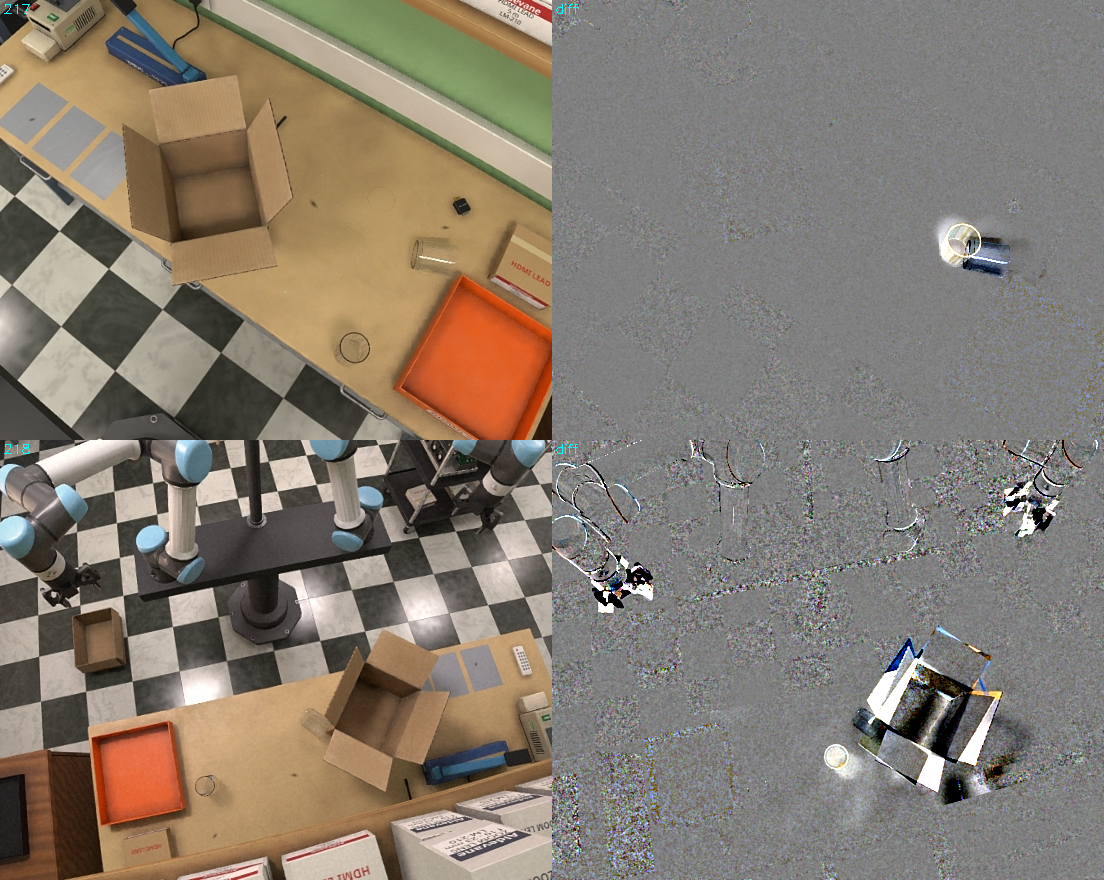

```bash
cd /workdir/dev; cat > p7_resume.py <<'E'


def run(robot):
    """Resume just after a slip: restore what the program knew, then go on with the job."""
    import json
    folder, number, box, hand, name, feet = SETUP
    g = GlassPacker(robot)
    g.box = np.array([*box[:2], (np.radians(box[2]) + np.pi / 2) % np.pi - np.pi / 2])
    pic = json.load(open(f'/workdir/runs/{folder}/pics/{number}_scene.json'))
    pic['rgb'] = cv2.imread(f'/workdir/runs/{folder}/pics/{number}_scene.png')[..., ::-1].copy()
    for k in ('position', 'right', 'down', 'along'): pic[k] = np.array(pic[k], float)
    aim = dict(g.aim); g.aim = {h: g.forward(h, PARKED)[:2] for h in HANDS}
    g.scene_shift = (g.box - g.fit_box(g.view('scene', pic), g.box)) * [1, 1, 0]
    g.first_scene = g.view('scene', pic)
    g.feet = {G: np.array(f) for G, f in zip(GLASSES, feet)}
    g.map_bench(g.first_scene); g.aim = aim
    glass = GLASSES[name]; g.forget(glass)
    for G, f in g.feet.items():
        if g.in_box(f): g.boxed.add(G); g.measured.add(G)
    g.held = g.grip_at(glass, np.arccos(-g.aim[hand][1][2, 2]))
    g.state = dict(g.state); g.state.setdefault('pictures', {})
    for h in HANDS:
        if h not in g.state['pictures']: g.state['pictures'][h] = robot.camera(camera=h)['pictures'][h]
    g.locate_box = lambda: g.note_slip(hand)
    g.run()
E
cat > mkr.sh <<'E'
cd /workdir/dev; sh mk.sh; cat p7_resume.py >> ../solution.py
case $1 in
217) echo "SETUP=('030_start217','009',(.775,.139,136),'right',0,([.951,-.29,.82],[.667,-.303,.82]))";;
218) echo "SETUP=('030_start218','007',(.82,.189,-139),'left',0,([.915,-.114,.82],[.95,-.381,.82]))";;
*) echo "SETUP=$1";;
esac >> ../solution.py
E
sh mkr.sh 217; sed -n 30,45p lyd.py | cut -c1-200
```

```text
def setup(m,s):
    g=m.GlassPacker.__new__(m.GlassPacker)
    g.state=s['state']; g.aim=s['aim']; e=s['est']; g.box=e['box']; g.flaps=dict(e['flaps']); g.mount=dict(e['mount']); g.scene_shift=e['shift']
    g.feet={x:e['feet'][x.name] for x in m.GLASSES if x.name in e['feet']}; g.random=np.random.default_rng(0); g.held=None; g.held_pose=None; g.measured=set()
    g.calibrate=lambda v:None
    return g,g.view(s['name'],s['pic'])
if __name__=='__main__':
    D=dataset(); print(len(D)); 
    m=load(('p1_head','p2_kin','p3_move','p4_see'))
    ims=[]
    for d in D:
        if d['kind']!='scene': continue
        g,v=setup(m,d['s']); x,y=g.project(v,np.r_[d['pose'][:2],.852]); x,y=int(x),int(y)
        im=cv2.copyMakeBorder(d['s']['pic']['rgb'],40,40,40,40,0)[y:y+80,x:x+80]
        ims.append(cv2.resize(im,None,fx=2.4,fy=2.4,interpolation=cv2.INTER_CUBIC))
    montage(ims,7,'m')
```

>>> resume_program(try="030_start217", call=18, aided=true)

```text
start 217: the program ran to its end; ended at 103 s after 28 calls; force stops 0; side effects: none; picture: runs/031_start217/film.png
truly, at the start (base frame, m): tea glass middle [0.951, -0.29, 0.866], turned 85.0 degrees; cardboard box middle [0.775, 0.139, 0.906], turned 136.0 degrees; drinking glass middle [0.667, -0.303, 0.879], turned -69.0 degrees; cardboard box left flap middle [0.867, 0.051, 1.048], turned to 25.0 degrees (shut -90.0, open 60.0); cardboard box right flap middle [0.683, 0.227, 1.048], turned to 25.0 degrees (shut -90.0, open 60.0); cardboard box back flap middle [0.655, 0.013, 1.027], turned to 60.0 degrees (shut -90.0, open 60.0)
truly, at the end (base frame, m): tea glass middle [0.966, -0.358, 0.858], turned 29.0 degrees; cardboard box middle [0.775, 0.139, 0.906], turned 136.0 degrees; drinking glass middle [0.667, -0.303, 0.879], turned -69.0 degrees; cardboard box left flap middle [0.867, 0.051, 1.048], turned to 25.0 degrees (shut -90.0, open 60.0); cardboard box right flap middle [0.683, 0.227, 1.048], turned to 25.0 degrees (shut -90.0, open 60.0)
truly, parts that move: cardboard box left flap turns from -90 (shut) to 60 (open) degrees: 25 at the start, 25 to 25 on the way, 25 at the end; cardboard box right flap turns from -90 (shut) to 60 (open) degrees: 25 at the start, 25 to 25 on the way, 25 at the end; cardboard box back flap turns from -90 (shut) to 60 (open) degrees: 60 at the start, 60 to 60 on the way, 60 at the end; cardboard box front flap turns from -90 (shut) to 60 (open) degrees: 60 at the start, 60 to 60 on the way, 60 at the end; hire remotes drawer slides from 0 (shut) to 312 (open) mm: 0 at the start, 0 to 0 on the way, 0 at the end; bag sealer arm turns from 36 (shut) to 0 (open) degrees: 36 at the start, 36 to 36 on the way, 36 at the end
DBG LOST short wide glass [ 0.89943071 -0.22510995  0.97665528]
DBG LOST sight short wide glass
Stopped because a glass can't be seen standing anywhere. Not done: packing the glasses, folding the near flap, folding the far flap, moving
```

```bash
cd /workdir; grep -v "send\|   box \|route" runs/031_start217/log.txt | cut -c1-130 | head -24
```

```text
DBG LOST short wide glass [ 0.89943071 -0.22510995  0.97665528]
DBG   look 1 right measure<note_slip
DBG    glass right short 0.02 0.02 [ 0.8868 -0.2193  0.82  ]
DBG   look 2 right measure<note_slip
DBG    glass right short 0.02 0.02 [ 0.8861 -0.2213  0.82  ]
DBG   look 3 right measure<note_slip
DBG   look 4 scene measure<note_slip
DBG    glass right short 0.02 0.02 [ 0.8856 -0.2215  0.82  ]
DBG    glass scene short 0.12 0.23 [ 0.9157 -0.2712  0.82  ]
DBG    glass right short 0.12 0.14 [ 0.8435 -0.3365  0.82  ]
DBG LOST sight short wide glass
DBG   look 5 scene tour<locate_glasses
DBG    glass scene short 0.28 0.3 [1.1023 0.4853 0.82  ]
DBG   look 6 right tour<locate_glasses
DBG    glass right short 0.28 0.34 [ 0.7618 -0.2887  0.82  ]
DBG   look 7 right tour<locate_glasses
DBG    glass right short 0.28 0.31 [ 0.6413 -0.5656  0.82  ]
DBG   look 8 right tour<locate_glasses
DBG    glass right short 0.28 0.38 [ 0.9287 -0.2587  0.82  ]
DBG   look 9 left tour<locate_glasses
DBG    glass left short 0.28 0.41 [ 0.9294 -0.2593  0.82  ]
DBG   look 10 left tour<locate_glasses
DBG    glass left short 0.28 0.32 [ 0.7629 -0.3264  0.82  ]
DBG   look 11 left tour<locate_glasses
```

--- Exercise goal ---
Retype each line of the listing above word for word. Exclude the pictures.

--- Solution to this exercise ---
```bash
cd /workdir/dev; cat > p7_resume.py <<'E'


def run(robot):
    """Resume just after a slip: restore what the program knew, then go on with the job."""
    import json
    folder, number, box, hand, name, feet = SETUP
    g = GlassPacker(robot)
    g.box = np.array([*box[:2], (np.radians(box[2]) + np.pi / 2) % np.pi - np.pi / 2])
    pic = json.load(open(f'/workdir/runs/{folder}/pics/{number}_scene.json'))
    pic['rgb'] = cv2.imread(f'/workdir/runs/{folder}/pics/{number}_scene.png')[..., ::-1].copy()
    for k in ('position', 'right', 'down', 'along'): pic[k] = np.array(pic[k], float)
    aim = dict(g.aim); g.aim = {h: g.forward(h, PARKED)[:2] for h in HANDS}
    g.scene_shift = (g.box - g.fit_box(g.view('scene', pic), g.box)) * [1, 1, 0]
    g.first_scene = g.view('scene', pic)
    g.feet = {G: np.array(f) for G, f in zip(GLASSES, feet)}
    g.map_bench(g.first_scene); g.aim = aim
    glass = GLASSES[name]; g.forget(glass)
    for G, f in g.feet.items():
        if g.in_box(f): g.boxed.add(G); g.measured.add(G)
    g.held = g.grip_at(glass, np.arccos(-g.aim[hand][1][2, 2]))
    g.state = dict(g.state); g.state.setdefault('pictures', {})
    for h in HANDS:
        if h not in g.state['pictures']: g.state['pictures'][h] = robot.camera(camera=h)['pictures'][h]
    g.locate_box = lambda: g.note_slip(hand)
    g.run()
E
cat > mkr.sh <<'E'
cd /workdir/dev; sh mk.sh; cat p7_resume.py >> ../solution.py
case $1 in
217) echo "SETUP=('030_start217','009',(.775,.139,136),'right',0,([.951,-.29,.82],[.667,-.303,.82]))";;
218) echo "SETUP=('030_start218','007',(.82,.189,-139),'left',0,([.915,-.114,.82],[.95,-.381,.82]))";;
*) echo "SETUP=$1";;
esac >> ../solution.py
E
sh mkr.sh 217; sed -n 30,45p lyd.py | cut -c1-200
```

```text
def setup(m,s):
    g=m.GlassPacker.__new__(m.GlassPacker)
    g.state=s['state']; g.aim=s['aim']; e=s['est']; g.box=e['box']; g.flaps=dict(e['flaps']); g.mount=dict(e['mount']); g.scene_shift=e['shift']
    g.feet={x:e['feet'][x.name] for x in m.GLASSES if x.name in e['feet']}; g.random=np.random.default_rng(0); g.held=None; g.held_pose=None; g.measured=set()
    g.calibrate=lambda v:None
    return g,g.view(s['name'],s['pic'])
if __name__=='__main__':
    D=dataset(); print(len(D)); 
    m=load(('p1_head','p2_kin','p3_move','p4_see'))
    ims=[]
    for d in D:
        if d['kind']!='scene': continue
        g,v=setup(m,d['s']); x,y=g.project(v,np.r_[d['pose'][:2],.852]); x,y=int(x),int(y)
        im=cv2.copyMakeBorder(d['s']['pic']['rgb'],40,40,40,40,0)[y:y+80,x:x+80]
        ims.append(cv2.resize(im,None,fx=2.4,fy=2.4,interpolation=cv2.INTER_CUBIC))
    montage(ims,7,'m')
```

>>> resume_program(try="030_start217", call=18, aided=true)

```text
start 217: the program ran to its end; ended at 103 s after 28 calls; force stops 0; side effects: none; picture: runs/031_start217/film.png
truly, at the start (base frame, m): tea glass middle [0.951, -0.29, 0.866], turned 85.0 degrees; cardboard box middle [0.775, 0.139, 0.906], turned 136.0 degrees; drinking glass middle [0.667, -0.303, 0.879], turned -69.0 degrees; cardboard box left flap middle [0.867, 0.051, 1.048], turned to 25.0 degrees (shut -90.0, open 60.0); cardboard box right flap middle [0.683, 0.227, 1.048], turned to 25.0 degrees (shut -90.0, open 60.0); cardboard box back flap middle [0.655, 0.013, 1.027], turned to 60.0 degrees (shut -90.0, open 60.0)
truly, at the end (base frame, m): tea glass middle [0.966, -0.358, 0.858], turned 29.0 degrees; cardboard box middle [0.775, 0.139, 0.906], turned 136.0 degrees; drinking glass middle [0.667, -0.303, 0.879], turned -69.0 degrees; cardboard box left flap middle [0.867, 0.051, 1.048], turned to 25.0 degrees (shut -90.0, open 60.0); cardboard box right flap middle [0.683, 0.227, 1.048], turned to 25.0 degrees (shut -90.0, open 60.0)
truly, parts that move: cardboard box left flap turns from -90 (shut) to 60 (open) degrees: 25 at the start, 25 to 25 on the way, 25 at the end; cardboard box right flap turns from -90 (shut) to 60 (open) degrees: 25 at the start, 25 to 25 on the way, 25 at the end; cardboard box back flap turns from -90 (shut) to 60 (open) degrees: 60 at the start, 60 to 60 on the way, 60 at the end; cardboard box front flap turns from -90 (shut) to 60 (open) degrees: 60 at the start, 60 to 60 on the way, 60 at the end; hire remotes drawer slides from 0 (shut) to 312 (open) mm: 0 at the start, 0 to 0 on the way, 0 at the end; bag sealer arm turns from 36 (shut) to 0 (open) degrees: 36 at the start, 36 to 36 on the way, 36 at the end
DBG LOST short wide glass [ 0.89943071 -0.22510995  0.97665528]
DBG LOST sight short wide glass
Stopped because a glass can't be seen standing anywhere. Not done: packing the glasses, folding the near flap, folding the far flap, moving
```

```bash
cd /workdir; grep -v "send\|   box \|route" runs/031_start217/log.txt | cut -c1-130 | head -24
```

```text
DBG LOST short wide glass [ 0.89943071 -0.22510995  0.97665528]
DBG   look 1 right measure<note_slip
DBG    glass right short 0.02 0.02 [ 0.8868 -0.2193  0.82  ]
DBG   look 2 right measure<note_slip
DBG    glass right short 0.02 0.02 [ 0.8861 -0.2213  0.82  ]
DBG   look 3 right measure<note_slip
DBG   look 4 scene measure<note_slip
DBG    glass right short 0.02 0.02 [ 0.8856 -0.2215  0.82  ]
DBG    glass scene short 0.12 0.23 [ 0.9157 -0.2712  0.82  ]
DBG    glass right short 0.12 0.14 [ 0.8435 -0.3365  0.82  ]
DBG LOST sight short wide glass
DBG   look 5 scene tour<locate_glasses
DBG    glass scene short 0.28 0.3 [1.1023 0.4853 0.82  ]
DBG   look 6 right tour<locate_glasses
DBG    glass right short 0.28 0.34 [ 0.7618 -0.2887  0.82  ]
DBG   look 7 right tour<locate_glasses
DBG    glass right short 0.28 0.31 [ 0.6413 -0.5656  0.82  ]
DBG   look 8 right tour<locate_glasses
DBG    glass right short 0.28 0.38 [ 0.9287 -0.2587  0.82  ]
DBG   look 9 left tour<locate_glasses
DBG    glass left short 0.28 0.41 [ 0.9294 -0.2593  0.82  ]
DBG   look 10 left tour<locate_glasses
DBG    glass left short 0.28 0.32 [ 0.7629 -0.3264  0.82  ]
DBG   look 11 left tour<locate_glasses
```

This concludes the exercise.